23 July 2008

Multiple Causes

Every part of our input is influenced by multiple causes all the time. No model of the world that is a single-parent pyramid hierarchy will ever capture that, even for simple worlds.

Because Blerpl learns multiple causes, it can do something NuPIC cannot - it can learn grammar from text. Here’s what I wrote in my notebook on the day I began to figure out how to do that.

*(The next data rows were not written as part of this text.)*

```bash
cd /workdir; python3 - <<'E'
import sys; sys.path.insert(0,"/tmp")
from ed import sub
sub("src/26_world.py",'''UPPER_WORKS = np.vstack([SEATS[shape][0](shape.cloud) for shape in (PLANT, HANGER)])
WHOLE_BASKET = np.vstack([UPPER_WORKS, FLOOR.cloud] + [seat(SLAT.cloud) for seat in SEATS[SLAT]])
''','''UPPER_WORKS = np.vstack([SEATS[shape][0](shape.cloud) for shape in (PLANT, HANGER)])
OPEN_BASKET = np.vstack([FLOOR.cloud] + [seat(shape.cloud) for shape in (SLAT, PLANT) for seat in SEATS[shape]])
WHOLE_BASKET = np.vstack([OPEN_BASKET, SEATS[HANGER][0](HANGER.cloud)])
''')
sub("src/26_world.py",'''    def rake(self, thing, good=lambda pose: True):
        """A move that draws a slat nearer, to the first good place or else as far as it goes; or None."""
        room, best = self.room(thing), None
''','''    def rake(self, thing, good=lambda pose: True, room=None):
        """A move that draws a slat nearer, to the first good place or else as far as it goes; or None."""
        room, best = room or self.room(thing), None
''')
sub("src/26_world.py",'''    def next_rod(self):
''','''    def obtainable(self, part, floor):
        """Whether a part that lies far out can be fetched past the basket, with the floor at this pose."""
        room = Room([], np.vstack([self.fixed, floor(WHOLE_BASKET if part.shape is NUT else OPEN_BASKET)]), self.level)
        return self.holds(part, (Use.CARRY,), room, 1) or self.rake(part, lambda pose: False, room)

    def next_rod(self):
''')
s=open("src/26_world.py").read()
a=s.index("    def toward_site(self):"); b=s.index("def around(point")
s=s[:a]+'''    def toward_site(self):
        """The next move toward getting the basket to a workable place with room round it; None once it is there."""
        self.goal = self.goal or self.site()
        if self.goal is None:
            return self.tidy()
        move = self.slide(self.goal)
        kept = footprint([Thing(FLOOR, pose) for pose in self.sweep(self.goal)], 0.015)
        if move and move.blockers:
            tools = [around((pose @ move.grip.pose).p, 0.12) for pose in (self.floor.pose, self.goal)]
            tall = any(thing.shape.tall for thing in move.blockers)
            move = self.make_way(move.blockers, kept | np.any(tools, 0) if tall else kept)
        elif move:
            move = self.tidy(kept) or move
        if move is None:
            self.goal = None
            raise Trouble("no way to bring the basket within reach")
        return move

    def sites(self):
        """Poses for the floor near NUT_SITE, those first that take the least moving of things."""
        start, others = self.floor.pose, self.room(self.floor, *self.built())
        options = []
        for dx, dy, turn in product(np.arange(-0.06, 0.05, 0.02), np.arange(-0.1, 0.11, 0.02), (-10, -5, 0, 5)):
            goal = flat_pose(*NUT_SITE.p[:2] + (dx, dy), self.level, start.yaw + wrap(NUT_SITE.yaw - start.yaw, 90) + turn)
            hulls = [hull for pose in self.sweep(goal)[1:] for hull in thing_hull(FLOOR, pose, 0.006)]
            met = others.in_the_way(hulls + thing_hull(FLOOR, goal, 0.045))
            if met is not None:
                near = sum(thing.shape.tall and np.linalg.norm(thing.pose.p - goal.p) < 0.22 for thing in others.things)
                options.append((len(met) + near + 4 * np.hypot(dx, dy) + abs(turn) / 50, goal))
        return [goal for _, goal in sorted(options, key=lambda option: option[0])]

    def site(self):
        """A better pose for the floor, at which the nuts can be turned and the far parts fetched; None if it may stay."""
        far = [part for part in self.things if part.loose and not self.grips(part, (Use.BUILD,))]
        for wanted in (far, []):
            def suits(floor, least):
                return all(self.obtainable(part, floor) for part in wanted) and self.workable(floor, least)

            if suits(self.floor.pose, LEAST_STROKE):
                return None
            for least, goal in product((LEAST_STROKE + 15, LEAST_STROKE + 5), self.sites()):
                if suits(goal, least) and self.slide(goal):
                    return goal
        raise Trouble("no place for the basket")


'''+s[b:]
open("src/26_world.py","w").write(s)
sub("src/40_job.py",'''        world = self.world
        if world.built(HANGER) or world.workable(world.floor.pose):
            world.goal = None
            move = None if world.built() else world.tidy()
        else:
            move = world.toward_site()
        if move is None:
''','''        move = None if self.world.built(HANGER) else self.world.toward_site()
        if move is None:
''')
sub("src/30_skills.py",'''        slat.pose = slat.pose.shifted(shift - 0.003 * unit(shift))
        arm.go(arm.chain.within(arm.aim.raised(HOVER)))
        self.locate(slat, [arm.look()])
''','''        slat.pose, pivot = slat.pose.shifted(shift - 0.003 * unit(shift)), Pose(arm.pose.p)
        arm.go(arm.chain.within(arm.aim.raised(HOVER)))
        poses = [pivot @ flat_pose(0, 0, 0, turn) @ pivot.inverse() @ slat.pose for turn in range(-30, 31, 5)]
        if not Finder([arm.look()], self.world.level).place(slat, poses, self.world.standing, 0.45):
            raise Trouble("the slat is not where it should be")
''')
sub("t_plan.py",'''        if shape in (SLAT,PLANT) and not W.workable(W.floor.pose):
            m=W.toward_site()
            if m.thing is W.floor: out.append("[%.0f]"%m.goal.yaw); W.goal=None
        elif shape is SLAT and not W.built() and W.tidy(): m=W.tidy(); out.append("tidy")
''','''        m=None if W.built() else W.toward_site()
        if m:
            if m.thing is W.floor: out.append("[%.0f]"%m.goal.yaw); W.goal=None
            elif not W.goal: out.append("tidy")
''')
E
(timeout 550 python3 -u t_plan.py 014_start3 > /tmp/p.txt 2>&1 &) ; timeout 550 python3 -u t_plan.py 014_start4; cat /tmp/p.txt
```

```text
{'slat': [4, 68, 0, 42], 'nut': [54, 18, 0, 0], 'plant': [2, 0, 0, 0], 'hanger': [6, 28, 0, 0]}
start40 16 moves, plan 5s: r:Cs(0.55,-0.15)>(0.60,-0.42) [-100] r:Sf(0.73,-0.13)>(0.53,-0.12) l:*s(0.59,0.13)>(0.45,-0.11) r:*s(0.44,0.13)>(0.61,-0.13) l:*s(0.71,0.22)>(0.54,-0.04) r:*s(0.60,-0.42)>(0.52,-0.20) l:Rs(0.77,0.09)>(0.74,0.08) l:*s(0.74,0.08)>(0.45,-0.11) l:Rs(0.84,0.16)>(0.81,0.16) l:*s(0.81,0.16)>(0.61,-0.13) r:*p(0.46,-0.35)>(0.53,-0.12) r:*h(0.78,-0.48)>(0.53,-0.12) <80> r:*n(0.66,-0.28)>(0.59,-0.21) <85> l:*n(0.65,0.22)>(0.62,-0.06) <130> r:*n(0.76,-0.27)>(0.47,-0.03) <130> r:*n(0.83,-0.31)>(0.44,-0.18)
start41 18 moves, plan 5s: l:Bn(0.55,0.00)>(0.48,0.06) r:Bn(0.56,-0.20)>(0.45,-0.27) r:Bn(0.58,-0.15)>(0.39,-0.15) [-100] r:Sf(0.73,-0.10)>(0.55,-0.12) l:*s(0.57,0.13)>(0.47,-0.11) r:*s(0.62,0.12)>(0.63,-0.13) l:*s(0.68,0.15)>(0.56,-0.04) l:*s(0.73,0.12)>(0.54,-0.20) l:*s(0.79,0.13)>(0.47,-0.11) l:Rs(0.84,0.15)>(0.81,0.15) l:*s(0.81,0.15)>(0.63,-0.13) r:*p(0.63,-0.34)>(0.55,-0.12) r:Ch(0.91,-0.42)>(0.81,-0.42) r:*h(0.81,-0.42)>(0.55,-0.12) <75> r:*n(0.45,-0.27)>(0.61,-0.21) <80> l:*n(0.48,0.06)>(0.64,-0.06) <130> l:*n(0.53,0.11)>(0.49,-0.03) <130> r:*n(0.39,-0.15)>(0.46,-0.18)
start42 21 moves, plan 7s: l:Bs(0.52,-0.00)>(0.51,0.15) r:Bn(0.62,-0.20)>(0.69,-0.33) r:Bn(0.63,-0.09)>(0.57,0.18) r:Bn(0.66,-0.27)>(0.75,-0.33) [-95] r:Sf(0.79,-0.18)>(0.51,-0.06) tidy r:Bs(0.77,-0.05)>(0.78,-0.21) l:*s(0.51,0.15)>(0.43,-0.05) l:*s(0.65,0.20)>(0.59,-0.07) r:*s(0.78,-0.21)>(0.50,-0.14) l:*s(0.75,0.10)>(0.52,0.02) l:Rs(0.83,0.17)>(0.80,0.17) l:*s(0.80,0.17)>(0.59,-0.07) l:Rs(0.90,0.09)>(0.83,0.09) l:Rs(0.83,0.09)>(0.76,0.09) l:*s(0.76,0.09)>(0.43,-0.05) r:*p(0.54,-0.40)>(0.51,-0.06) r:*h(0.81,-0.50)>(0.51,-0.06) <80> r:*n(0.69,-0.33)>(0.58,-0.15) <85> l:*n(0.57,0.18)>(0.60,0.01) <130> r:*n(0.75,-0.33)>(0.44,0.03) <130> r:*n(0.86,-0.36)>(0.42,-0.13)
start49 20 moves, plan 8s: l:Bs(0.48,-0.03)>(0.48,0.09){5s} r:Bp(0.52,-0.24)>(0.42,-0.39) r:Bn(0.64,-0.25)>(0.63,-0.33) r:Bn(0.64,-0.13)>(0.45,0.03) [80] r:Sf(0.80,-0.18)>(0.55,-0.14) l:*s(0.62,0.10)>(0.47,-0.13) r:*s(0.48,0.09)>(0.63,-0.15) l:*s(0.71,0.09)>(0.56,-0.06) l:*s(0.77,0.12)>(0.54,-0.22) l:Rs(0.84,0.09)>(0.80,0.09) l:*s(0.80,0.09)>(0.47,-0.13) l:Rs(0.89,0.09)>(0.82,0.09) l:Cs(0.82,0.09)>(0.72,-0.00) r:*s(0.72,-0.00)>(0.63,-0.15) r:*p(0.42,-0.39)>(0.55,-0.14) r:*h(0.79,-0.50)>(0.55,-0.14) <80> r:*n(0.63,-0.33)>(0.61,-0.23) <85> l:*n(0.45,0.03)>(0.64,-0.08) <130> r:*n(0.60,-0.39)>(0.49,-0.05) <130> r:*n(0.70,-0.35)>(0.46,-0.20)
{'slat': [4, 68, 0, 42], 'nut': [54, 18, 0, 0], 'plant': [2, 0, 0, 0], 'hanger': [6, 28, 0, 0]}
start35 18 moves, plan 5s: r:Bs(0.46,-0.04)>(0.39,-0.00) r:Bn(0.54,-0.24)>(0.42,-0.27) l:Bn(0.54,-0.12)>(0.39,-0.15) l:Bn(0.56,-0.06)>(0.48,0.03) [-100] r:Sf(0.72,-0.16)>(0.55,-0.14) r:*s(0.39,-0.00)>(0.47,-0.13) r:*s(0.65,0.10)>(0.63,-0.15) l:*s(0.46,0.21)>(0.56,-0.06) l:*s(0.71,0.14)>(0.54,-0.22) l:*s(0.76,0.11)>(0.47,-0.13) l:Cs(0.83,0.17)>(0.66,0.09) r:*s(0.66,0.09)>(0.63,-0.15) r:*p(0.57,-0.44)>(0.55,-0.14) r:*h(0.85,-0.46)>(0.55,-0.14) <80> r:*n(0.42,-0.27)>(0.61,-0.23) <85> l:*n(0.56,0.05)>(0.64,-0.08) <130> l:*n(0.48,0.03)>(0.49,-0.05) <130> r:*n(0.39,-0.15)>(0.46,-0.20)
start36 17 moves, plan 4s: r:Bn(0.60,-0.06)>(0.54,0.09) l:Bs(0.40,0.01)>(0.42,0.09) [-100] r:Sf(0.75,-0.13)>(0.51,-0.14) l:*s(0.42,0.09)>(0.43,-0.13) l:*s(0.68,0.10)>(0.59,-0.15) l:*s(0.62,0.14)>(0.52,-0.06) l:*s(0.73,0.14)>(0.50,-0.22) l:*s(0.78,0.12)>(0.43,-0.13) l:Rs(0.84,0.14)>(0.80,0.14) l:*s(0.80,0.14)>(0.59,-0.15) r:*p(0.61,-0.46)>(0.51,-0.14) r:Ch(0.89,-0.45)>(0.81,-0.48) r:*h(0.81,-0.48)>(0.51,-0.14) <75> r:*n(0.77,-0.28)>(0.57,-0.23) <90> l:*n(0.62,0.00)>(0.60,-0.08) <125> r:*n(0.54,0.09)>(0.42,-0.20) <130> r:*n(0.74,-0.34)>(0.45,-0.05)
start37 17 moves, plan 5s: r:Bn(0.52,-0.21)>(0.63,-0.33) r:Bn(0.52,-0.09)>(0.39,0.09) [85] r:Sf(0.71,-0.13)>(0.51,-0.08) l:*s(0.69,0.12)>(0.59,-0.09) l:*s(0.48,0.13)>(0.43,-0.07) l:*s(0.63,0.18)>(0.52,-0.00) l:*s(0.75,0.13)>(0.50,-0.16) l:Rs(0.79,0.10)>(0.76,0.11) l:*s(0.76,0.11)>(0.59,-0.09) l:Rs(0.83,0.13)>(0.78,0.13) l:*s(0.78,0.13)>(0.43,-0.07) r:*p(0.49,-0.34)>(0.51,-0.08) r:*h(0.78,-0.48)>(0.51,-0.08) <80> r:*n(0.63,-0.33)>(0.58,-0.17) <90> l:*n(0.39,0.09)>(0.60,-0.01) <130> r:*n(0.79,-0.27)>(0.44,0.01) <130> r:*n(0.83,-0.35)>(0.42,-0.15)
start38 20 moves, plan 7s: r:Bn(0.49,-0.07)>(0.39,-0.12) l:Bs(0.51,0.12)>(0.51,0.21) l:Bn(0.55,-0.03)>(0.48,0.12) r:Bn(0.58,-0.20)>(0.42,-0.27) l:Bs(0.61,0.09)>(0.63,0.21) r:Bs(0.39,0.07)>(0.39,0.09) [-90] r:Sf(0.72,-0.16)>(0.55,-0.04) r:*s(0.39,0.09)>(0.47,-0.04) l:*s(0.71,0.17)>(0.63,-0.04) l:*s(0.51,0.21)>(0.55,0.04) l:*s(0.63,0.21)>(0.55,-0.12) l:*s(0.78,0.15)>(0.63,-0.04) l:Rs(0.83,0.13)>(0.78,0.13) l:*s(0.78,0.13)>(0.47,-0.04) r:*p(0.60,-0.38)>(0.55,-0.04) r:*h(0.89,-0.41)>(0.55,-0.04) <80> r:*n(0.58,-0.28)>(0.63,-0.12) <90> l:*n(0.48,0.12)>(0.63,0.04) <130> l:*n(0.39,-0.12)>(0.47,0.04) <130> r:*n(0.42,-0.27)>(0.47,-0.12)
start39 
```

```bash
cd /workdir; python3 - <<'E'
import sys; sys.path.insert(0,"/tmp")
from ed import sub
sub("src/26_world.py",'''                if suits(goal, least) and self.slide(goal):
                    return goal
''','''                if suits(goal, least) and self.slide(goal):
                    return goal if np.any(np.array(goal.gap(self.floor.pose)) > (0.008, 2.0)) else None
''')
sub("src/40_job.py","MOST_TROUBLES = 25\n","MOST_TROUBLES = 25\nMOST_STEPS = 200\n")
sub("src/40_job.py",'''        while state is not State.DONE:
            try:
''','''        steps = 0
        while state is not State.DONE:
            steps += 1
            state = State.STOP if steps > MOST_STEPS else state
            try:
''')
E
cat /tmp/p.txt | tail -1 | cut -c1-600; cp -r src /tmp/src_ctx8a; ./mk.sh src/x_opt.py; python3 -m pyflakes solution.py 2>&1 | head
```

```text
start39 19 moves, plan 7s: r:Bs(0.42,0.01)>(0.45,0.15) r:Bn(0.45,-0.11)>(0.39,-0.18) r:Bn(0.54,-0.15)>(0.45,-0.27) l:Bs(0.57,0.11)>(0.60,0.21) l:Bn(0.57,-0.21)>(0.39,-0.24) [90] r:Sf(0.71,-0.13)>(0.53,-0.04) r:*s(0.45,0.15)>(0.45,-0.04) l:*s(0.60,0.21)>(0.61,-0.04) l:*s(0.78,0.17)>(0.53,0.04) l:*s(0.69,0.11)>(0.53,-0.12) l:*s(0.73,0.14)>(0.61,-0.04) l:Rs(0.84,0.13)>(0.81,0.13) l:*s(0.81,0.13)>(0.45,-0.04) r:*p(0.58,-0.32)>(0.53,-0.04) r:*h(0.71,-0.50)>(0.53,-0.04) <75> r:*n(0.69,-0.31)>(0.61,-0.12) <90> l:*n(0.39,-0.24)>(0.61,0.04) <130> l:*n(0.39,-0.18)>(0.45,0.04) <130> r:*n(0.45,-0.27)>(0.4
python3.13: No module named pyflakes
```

Let’s say you are uttering the sentence “The pen is blue.” At the moment you are pronouncing the word “pen” there are several causes active:
  • One cause is the sentence structure “The noun is adjective” and not some other structure.
  • Another cause is that the noun is “pen”, not “book” or some other noun.
  • Yet another cause is that you’re up to the noun in the sentence structure.
If you restrict your view of the world to single-parent hierarchies, then you need a node that enumerates all the different possible sentences as distinct causes. By factoring the different aspects of the input into multiple causes, you can have an efficient representation, three causes in the above example, that each contribute to the sequence. And you can more easily generalise with novel input - if you know about blue pens and red books, the concept of a red pen is not so hard.

Something else very valuable happens when the network learns multiple causes. At the instant when the word “is” is being pronounced, neither the noun nor adjective causes are relevant, and they can take on “don’t care” states. This leads to the natural emergence of temporal slowness, as causes can spend much of their time being irrelevant to what is happening right now. The don’t care states need not be stored - which is key to how Blerpl works as a lossless compression algorithm.